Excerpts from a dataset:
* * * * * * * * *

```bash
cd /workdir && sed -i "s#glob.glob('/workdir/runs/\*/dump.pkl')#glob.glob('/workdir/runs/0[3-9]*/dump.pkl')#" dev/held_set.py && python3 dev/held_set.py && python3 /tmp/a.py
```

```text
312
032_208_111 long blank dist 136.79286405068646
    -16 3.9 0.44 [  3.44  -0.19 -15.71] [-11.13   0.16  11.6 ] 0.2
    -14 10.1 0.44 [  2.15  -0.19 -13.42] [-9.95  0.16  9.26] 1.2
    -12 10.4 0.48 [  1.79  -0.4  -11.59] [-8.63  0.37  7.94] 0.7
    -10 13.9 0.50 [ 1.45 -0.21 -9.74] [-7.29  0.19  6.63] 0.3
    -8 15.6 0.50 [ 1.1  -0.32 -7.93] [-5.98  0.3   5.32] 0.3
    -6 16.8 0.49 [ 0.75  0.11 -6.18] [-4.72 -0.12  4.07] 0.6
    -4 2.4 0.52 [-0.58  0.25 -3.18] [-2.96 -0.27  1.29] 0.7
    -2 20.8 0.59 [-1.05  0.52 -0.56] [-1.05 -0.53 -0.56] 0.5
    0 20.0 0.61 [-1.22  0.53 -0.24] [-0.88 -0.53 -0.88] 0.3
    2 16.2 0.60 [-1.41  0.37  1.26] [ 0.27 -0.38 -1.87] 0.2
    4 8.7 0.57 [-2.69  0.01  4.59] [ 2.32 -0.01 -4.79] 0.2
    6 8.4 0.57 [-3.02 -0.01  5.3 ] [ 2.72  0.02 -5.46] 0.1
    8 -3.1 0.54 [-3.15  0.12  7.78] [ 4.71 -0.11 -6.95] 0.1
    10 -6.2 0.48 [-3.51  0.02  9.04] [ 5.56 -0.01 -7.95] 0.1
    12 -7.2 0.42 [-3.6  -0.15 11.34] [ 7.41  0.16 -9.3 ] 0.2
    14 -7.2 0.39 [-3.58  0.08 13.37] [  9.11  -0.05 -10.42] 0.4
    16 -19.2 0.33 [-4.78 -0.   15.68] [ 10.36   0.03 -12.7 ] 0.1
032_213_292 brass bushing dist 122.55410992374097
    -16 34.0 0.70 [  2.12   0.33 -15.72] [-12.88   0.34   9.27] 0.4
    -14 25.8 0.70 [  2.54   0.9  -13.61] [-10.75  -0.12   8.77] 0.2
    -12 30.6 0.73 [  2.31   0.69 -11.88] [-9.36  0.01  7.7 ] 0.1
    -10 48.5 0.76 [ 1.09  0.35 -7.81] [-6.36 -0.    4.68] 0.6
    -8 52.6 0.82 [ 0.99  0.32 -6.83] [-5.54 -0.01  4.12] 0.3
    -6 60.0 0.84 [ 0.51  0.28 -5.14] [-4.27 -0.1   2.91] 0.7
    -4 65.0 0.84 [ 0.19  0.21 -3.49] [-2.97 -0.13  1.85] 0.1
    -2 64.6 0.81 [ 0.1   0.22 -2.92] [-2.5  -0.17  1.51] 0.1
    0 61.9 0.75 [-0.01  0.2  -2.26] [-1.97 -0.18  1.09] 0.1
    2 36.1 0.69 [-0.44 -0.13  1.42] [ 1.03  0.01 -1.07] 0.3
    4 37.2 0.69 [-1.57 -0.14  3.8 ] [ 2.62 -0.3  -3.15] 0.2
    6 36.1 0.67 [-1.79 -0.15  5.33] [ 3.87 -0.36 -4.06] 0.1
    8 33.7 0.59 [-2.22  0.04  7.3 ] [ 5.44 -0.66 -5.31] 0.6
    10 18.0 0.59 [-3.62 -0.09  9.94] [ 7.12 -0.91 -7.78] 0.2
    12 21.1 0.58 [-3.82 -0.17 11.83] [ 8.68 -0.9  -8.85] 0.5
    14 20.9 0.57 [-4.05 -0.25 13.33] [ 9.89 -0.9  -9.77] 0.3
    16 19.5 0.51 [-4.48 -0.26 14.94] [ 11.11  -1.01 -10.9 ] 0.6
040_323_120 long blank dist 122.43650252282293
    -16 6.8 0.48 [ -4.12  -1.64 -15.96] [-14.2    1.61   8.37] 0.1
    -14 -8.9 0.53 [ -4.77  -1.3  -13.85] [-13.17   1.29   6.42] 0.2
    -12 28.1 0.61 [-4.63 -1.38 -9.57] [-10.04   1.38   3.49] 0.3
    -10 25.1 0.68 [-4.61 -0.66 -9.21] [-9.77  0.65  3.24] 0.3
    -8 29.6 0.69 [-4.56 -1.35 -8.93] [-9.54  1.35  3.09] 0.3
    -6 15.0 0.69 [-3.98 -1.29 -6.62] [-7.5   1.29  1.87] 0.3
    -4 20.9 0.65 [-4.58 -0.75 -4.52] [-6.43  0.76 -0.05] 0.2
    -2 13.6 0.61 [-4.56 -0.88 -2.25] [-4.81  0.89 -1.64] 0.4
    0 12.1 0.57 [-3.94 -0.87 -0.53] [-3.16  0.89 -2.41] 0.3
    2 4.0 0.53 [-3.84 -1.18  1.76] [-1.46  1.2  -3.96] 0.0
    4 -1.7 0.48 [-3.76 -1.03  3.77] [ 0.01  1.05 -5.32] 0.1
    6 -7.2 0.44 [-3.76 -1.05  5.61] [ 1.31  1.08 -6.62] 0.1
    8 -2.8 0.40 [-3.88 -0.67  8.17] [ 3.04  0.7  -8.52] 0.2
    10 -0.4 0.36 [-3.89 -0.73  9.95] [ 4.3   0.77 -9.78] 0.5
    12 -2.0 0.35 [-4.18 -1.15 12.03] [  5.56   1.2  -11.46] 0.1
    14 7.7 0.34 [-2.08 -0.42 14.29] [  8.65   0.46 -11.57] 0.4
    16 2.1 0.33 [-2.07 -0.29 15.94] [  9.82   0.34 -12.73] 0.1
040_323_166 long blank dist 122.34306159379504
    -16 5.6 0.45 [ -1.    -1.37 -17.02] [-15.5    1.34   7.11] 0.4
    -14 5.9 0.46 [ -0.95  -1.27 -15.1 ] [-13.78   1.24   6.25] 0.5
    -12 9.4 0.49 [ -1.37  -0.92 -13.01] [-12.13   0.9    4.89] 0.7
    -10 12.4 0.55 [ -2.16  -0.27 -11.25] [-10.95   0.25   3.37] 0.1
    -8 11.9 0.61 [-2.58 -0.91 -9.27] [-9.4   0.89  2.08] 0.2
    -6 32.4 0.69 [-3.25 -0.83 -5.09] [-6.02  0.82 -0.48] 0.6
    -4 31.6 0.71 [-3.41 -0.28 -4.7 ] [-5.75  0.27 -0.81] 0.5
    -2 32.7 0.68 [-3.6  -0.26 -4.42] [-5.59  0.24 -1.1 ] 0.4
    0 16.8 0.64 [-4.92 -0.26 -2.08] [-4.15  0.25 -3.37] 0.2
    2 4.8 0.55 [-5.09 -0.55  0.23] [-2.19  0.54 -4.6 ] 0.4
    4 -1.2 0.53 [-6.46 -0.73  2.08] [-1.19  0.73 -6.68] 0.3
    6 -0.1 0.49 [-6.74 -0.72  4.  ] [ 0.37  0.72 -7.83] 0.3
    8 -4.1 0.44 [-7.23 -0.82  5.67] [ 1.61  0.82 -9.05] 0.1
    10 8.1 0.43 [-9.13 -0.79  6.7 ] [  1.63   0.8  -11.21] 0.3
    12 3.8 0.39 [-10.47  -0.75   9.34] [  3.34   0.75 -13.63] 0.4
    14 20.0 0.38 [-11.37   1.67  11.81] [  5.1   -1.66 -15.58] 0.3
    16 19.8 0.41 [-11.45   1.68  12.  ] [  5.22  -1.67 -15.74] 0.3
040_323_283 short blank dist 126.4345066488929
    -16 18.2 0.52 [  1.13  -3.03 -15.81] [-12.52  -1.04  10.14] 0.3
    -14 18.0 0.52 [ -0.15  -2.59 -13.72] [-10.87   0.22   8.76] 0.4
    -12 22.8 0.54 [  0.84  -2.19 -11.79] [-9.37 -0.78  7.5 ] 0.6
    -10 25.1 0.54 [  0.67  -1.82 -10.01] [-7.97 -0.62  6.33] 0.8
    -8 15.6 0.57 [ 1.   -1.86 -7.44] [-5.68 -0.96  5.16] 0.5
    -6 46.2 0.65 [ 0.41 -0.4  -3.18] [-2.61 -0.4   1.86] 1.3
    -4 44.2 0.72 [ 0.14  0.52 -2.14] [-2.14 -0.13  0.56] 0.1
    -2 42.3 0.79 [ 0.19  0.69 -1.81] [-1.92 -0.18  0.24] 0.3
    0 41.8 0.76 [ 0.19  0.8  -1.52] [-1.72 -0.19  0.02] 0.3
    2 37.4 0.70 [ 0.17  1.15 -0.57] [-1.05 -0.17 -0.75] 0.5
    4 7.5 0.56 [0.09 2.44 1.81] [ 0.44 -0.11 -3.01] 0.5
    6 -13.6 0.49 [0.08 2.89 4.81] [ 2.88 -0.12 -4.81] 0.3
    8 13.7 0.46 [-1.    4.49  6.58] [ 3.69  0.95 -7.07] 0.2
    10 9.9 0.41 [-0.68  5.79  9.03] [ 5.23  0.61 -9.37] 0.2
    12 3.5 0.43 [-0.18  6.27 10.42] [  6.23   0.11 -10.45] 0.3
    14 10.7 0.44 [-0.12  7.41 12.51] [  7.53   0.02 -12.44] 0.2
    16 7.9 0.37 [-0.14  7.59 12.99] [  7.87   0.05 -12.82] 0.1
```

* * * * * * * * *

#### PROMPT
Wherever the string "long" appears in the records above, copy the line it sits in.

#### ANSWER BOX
032_208_111 long blank dist 136.79286405068646
040_323_120 long blank dist 122.43650252282293
040_323_166 long blank dist 122.34306159379504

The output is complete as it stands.